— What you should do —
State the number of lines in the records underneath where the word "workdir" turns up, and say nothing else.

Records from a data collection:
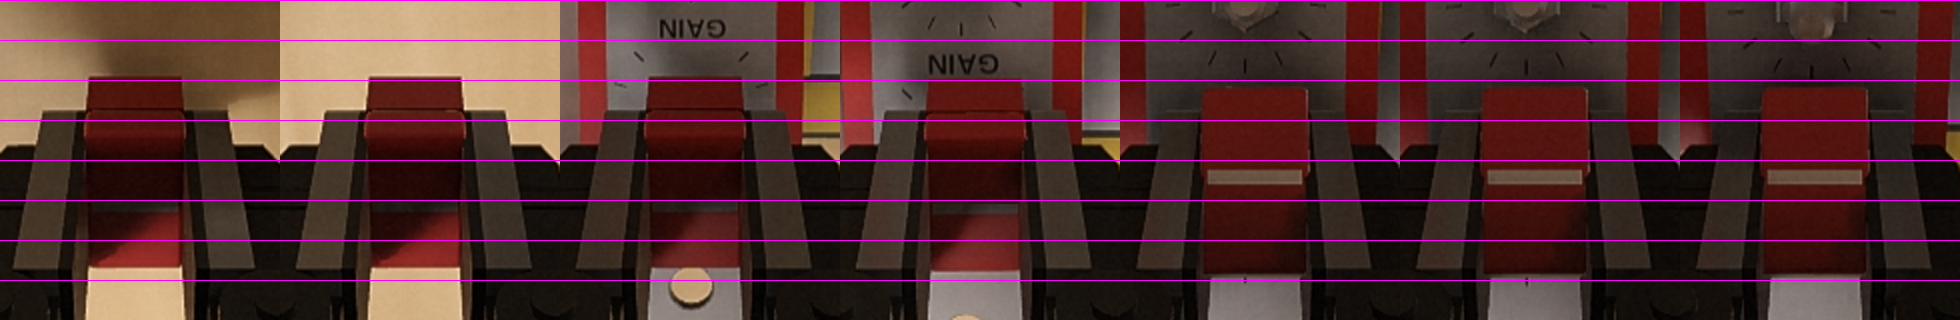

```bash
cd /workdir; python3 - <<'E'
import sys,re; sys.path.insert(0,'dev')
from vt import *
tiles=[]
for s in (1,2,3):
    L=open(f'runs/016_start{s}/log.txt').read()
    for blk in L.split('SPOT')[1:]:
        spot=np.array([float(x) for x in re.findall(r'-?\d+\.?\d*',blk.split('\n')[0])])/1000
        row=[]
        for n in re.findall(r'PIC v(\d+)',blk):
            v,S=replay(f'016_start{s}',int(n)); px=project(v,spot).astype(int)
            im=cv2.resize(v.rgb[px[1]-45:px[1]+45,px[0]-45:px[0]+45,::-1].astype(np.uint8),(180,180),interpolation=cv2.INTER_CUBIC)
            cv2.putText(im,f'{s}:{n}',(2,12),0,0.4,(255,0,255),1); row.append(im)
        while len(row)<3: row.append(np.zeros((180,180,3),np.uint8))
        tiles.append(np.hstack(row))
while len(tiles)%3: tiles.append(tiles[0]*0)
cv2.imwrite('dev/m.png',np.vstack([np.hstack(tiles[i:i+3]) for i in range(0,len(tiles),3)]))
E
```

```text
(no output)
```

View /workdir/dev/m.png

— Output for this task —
2